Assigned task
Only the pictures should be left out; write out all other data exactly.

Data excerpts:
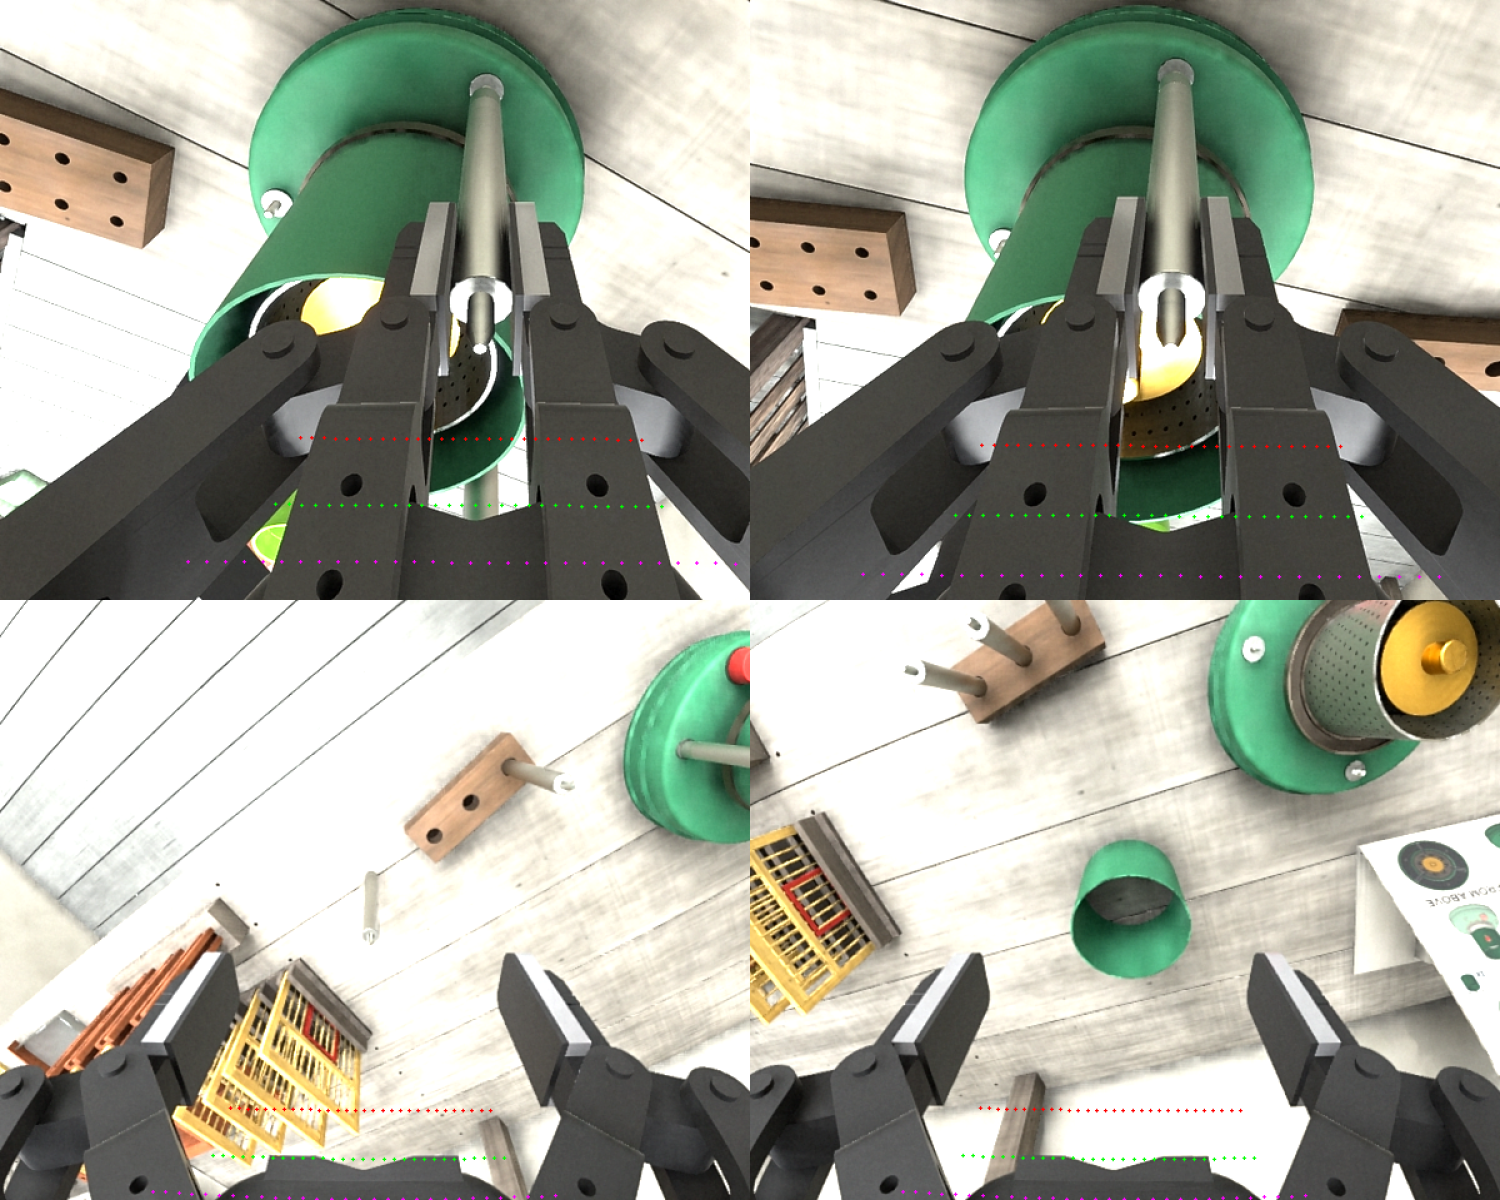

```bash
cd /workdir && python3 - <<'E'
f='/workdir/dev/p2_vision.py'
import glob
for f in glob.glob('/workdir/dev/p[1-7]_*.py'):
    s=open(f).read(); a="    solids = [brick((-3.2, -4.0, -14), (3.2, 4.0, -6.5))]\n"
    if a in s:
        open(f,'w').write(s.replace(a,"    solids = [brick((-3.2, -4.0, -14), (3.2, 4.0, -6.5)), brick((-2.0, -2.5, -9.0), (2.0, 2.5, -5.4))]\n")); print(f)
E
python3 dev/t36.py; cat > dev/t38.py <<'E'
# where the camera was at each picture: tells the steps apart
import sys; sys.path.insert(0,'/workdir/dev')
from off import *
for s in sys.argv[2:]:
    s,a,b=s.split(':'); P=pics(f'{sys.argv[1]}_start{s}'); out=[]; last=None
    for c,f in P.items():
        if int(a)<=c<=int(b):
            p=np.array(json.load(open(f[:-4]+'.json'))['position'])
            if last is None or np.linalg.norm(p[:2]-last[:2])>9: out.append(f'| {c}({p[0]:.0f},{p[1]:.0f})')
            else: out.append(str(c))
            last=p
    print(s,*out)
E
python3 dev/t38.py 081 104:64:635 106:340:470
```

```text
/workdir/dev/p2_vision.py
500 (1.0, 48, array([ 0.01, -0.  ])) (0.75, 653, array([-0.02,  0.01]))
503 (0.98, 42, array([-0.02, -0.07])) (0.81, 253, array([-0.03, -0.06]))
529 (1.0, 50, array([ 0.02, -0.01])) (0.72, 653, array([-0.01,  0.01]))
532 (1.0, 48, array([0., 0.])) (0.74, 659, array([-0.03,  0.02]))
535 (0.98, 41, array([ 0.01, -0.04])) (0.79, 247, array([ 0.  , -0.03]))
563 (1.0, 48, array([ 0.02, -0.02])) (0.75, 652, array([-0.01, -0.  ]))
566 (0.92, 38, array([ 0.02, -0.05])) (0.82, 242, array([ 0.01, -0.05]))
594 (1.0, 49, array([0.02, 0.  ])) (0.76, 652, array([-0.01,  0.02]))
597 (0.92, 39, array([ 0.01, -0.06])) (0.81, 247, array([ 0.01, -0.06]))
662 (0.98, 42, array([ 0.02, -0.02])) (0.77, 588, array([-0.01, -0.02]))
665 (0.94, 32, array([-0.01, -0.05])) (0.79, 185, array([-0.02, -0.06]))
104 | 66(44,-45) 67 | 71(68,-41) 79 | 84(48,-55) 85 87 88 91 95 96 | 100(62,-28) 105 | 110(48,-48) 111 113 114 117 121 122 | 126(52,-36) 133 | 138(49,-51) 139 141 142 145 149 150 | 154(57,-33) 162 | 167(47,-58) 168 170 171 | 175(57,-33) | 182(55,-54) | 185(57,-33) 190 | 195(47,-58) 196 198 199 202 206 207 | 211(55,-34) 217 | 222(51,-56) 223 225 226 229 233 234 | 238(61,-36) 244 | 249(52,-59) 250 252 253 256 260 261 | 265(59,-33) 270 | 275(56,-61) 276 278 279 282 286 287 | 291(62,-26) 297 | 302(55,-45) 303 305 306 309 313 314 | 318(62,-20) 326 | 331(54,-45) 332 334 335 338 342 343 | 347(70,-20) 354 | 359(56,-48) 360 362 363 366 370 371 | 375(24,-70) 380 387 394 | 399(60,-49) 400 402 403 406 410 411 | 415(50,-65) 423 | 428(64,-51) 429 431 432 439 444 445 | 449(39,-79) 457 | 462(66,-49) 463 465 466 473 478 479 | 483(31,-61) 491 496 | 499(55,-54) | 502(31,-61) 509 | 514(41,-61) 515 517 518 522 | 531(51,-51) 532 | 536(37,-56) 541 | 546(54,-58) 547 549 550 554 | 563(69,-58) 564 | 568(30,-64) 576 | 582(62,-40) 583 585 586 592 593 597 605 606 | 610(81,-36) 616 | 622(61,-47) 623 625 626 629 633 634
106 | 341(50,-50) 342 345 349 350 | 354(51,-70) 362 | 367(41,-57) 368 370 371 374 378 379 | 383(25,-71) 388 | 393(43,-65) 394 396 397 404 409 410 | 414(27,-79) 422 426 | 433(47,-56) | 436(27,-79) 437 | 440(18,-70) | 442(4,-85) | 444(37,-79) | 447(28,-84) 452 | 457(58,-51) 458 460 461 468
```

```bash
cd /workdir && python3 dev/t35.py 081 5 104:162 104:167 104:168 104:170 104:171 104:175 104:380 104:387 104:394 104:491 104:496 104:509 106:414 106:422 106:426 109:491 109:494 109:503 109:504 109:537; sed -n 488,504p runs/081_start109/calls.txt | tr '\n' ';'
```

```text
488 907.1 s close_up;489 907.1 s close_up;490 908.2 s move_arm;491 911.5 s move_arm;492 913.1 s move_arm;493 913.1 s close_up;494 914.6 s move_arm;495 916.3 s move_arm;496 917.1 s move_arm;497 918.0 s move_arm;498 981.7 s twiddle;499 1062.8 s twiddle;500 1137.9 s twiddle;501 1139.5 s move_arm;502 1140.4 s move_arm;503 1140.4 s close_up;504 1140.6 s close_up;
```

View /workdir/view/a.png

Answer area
```bash
cd /workdir && python3 - <<'E'
f='/workdir/dev/p2_vision.py'
import glob
for f in glob.glob('/workdir/dev/p[1-7]_*.py'):
    s=open(f).read(); a="    solids = [brick((-3.2, -4.0, -14), (3.2, 4.0, -6.5))]\n"
    if a in s:
        open(f,'w').write(s.replace(a,"    solids = [brick((-3.2, -4.0, -14), (3.2, 4.0, -6.5)), brick((-2.0, -2.5, -9.0), (2.0, 2.5, -5.4))]\n")); print(f)
E
python3 dev/t36.py; cat > dev/t38.py <<'E'
# where the camera was at each picture: tells the steps apart
import sys; sys.path.insert(0,'/workdir/dev')
from off import *
for s in sys.argv[2:]:
    s,a,b=s.split(':'); P=pics(f'{sys.argv[1]}_start{s}'); out=[]; last=None
    for c,f in P.items():
        if int(a)<=c<=int(b):
            p=np.array(json.load(open(f[:-4]+'.json'))['position'])
            if last is None or np.linalg.norm(p[:2]-last[:2])>9: out.append(f'| {c}({p[0]:.0f},{p[1]:.0f})')
            else: out.append(str(c))
            last=p
    print(s,*out)
E
python3 dev/t38.py 081 104:64:635 106:340:470
```

```text
/workdir/dev/p2_vision.py
500 (1.0, 48, array([ 0.01, -0.  ])) (0.75, 653, array([-0.02,  0.01]))
503 (0.98, 42, array([-0.02, -0.07])) (0.81, 253, array([-0.03, -0.06]))
529 (1.0, 50, array([ 0.02, -0.01])) (0.72, 653, array([-0.01,  0.01]))
532 (1.0, 48, array([0., 0.])) (0.74, 659, array([-0.03,  0.02]))
535 (0.98, 41, array([ 0.01, -0.04])) (0.79, 247, array([ 0.  , -0.03]))
563 (1.0, 48, array([ 0.02, -0.02])) (0.75, 652, array([-0.01, -0.  ]))
566 (0.92, 38, array([ 0.02, -0.05])) (0.82, 242, array([ 0.01, -0.05]))
594 (1.0, 49, array([0.02, 0.  ])) (0.76, 652, array([-0.01,  0.02]))
597 (0.92, 39, array([ 0.01, -0.06])) (0.81, 247, array([ 0.01, -0.06]))
662 (0.98, 42, array([ 0.02, -0.02])) (0.77, 588, array([-0.01, -0.02]))
665 (0.94, 32, array([-0.01, -0.05])) (0.79, 185, array([-0.02, -0.06]))
104 | 66(44,-45) 67 | 71(68,-41) 79 | 84(48,-55) 85 87 88 91 95 96 | 100(62,-28) 105 | 110(48,-48) 111 113 114 117 121 122 | 126(52,-36) 133 | 138(49,-51) 139 141 142 145 149 150 | 154(57,-33) 162 | 167(47,-58) 168 170 171 | 175(57,-33) | 182(55,-54) | 185(57,-33) 190 | 195(47,-58) 196 198 199 202 206 207 | 211(55,-34) 217 | 222(51,-56) 223 225 226 229 233 234 | 238(61,-36) 244 | 249(52,-59) 250 252 253 256 260 261 | 265(59,-33) 270 | 275(56,-61) 276 278 279 282 286 287 | 291(62,-26) 297 | 302(55,-45) 303 305 306 309 313 314 | 318(62,-20) 326 | 331(54,-45) 332 334 335 338 342 343 | 347(70,-20) 354 | 359(56,-48) 360 362 363 366 370 371 | 375(24,-70) 380 387 394 | 399(60,-49) 400 402 403 406 410 411 | 415(50,-65) 423 | 428(64,-51) 429 431 432 439 444 445 | 449(39,-79) 457 | 462(66,-49) 463 465 466 473 478 479 | 483(31,-61) 491 496 | 499(55,-54) | 502(31,-61) 509 | 514(41,-61) 515 517 518 522 | 531(51,-51) 532 | 536(37,-56) 541 | 546(54,-58) 547 549 550 554 | 563(69,-58) 564 | 568(30,-64) 576 | 582(62,-40) 583 585 586 592 593 597 605 606 | 610(81,-36) 616 | 622(61,-47) 623 625 626 629 633 634
106 | 341(50,-50) 342 345 349 350 | 354(51,-70) 362 | 367(41,-57) 368 370 371 374 378 379 | 383(25,-71) 388 | 393(43,-65) 394 396 397 404 409 410 | 414(27,-79) 422 426 | 433(47,-56) | 436(27,-79) 437 | 440(18,-70) | 442(4,-85) | 444(37,-79) | 447(28,-84) 452 | 457(58,-51) 458 460 461 468
```

```bash
cd /workdir && python3 dev/t35.py 081 5 104:162 104:167 104:168 104:170 104:171 104:175 104:380 104:387 104:394 104:491 104:496 104:509 106:414 106:422 106:426 109:491 109:494 109:503 109:504 109:537; sed -n 488,504p runs/081_start109/calls.txt | tr '\n' ';'
```

```text
488 907.1 s close_up;489 907.1 s close_up;490 908.2 s move_arm;491 911.5 s move_arm;492 913.1 s move_arm;493 913.1 s close_up;494 914.6 s move_arm;495 916.3 s move_arm;496 917.1 s move_arm;497 918.0 s move_arm;498 981.7 s twiddle;499 1062.8 s twiddle;500 1137.9 s twiddle;501 1139.5 s move_arm;502 1140.4 s move_arm;503 1140.4 s close_up;504 1140.6 s close_up;
```

View /workdir/view/a.png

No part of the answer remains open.